O presidente do Conselho de Administração (PCA) da empresa Konda Marta, Daniel Afonso Neto, denunciou, nesta quarta-feira (15), alegadas arbitrariedades praticadas pela Administração Municipal da Camama, acusando a instituição de promover notificações, embargos e demolições de obras, apesar de a empresa possuir documentação que, segundo afirma, legitima a ocupação e a execução dos trabalhos nos terrenos em disputa.
As declarações foram prestadas durante uma conferência de imprensa, na qual Daniel Afonso Neto afirmou que a empresa tem sido alvo de sucessivas acções de fiscalização, alegadamente acompanhadas por efectivos da Polícia Nacional.
“Temos licenças emitidas pelas entidades competentes e, ainda assim, continuamos a assistir a embargos e demolições das nossas obras.

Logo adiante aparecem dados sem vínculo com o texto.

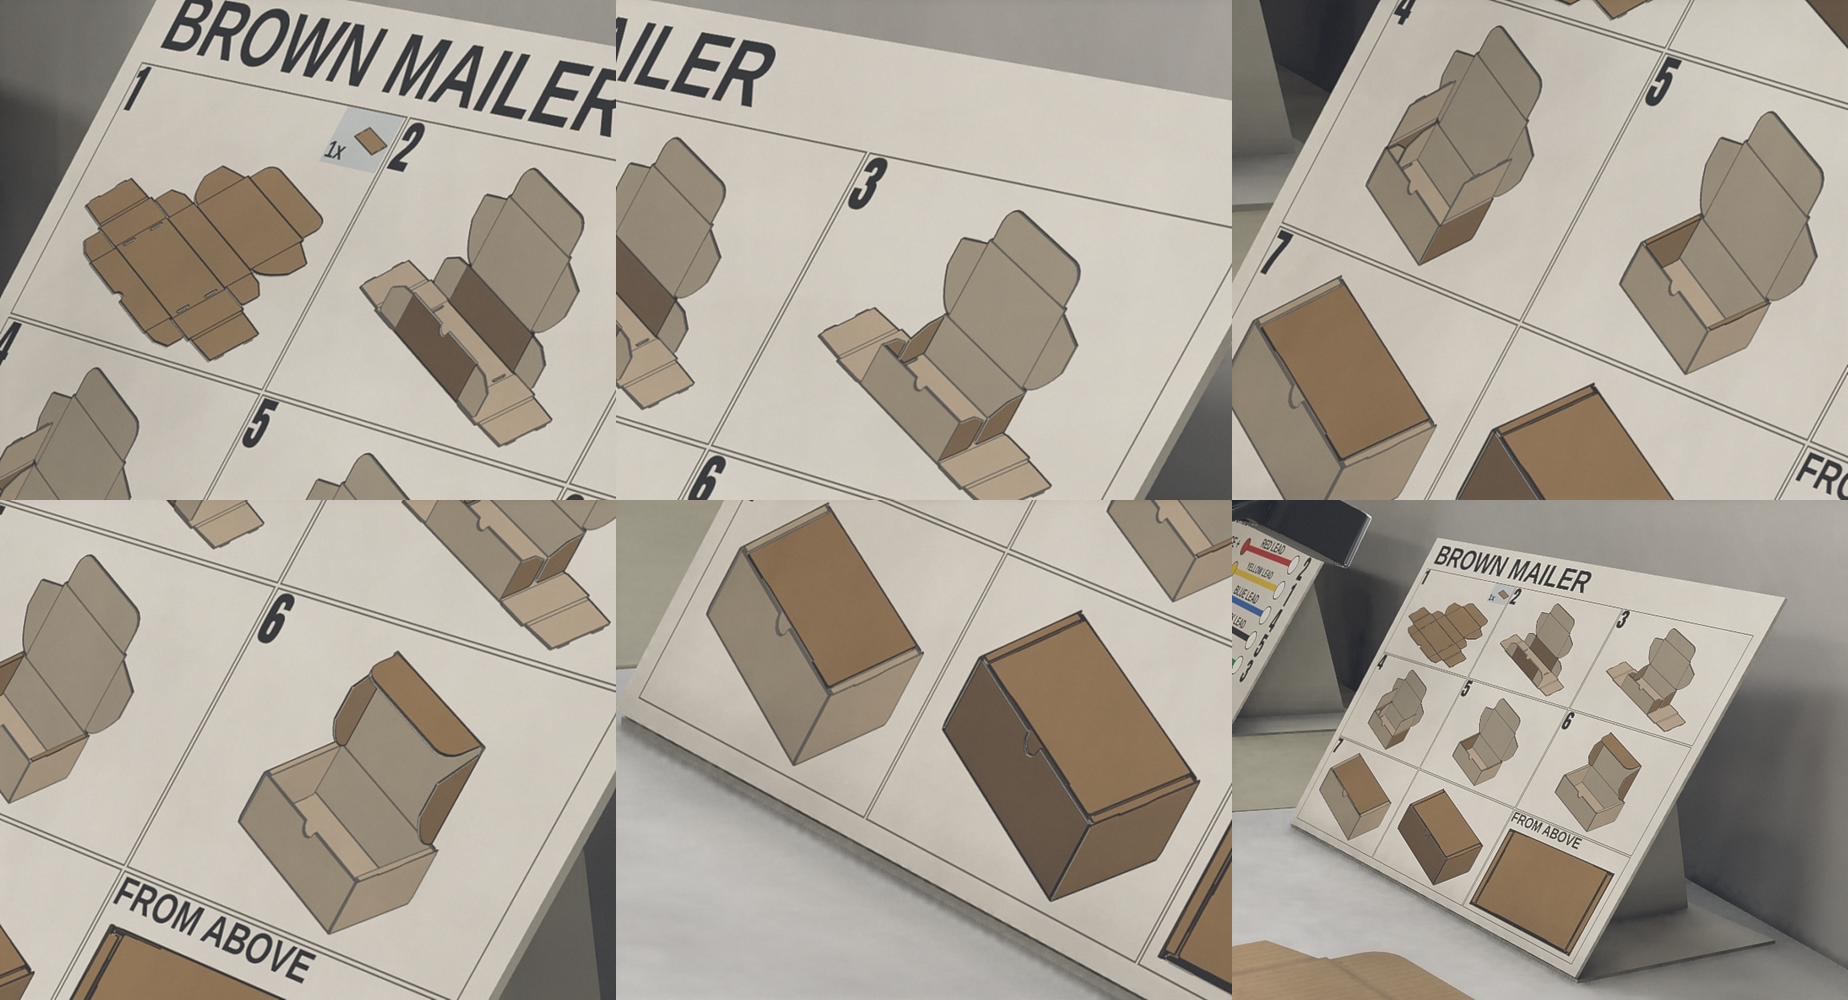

Entendemos que estas acções violam decisões judiciais e administrativas já proferidas”, declarou o gestor.
Segundo o responsável, a Administração Municipal da Camama estará a favorecer interesses de terceiros que, de acordo com a empresa, perderam o litígio em tribunal. Daniel Afonso Neto garantiu que as operações de demolição ocorreram sem qualquer aviso prévio e reiterou que todas as obras dispõem de licenças válidas.
O PCA denunciou ainda alegadas tentativas de reocupação de terrenos que, segundo disse, foram restituídos judicialmente à empresa.
“A intenção é inviabilizar o projecto para, posteriormente, entregar os terrenos a terceiros, como tem acontecido em outras situações”, afirmou.
De acordo com Daniel Afonso Neto, numa primeira fase a Administração Municipal da Camama alegou não possuir competência para autorizar a obra devido à dimensão do terreno, remetendo o processo ao Governo Provincial de Luanda (GPL).
O responsável explicou que, após a emissão das licenças de construção e de vedação pelo GPL, a Administração Municipal terá ignorado a documentação apresentada e ordenado a demolição dos muros erguidos pela empresa.
Segundo o gestor, técnicos da Administração, acompanhados por agentes de fiscalização, deslocaram-se posteriormente ao local para embargar os trabalhos.
Daniel Afonso Neto acrescentou que, após receber uma notificação, representantes da empresa dirigiram-se aos serviços de fiscalização, na manhã desta quarta-feira, para solicitar esclarecimentos, mas, segundo afirma, não obtiveram qualquer resposta.
O director do Gabinete de Comunicação e Imagem da Konda Marta, José Eduardo, reafirmou que a empresa possui licenças emitidas pelas entidades competentes e considerou incompreensível a suspensão da obra sem notificação prévia.
Por sua vez, Mimosa Alfredo Camongo, representante das camponesas ligadas ao projecto, afirmou que a empresa dispõe de direito de superfície, licença de construção, licença de vedação e demais autorizações previstas na legislação.
“Os tribunais já se pronunciaram sobre este diferendo e reconheceram os direitos da empresa. Não compreendemos por que razão continuam as demolições e outras intervenções administrativas”, declarou.
As camponesas apelaram às autoridades para que respeitem as decisões judiciais e permitam o desenvolvimento normal das actividades agrícolas, argumentando que dezenas de famílias dependem da exploração daqueles terrenos para o seu sustento.
Contactado pelo Club-K, o Gabinete de Comunicação Institucional e Imprensa da Administração Municipal da Camama recusou pronunciar-se sobre o caso. Segundo o responsável do gabinete, “o assunto diz respeito apenas à empresa Konda Marta e não ao Club-K”.
O conflito fundiário entre a empresa Konda Marta e diversas entidades públicas arrasta-se desde 2016. Segundo a empresa, o litígio envolve alegadamente responsáveis da Polícia Nacional, das Forças Armadas Angolanas (FAA) e da Administração Municipal da Camama. Até ao momento, as autoridades visadas não tornaram pública a sua posição sobre as acusações apresentadas pela empresa.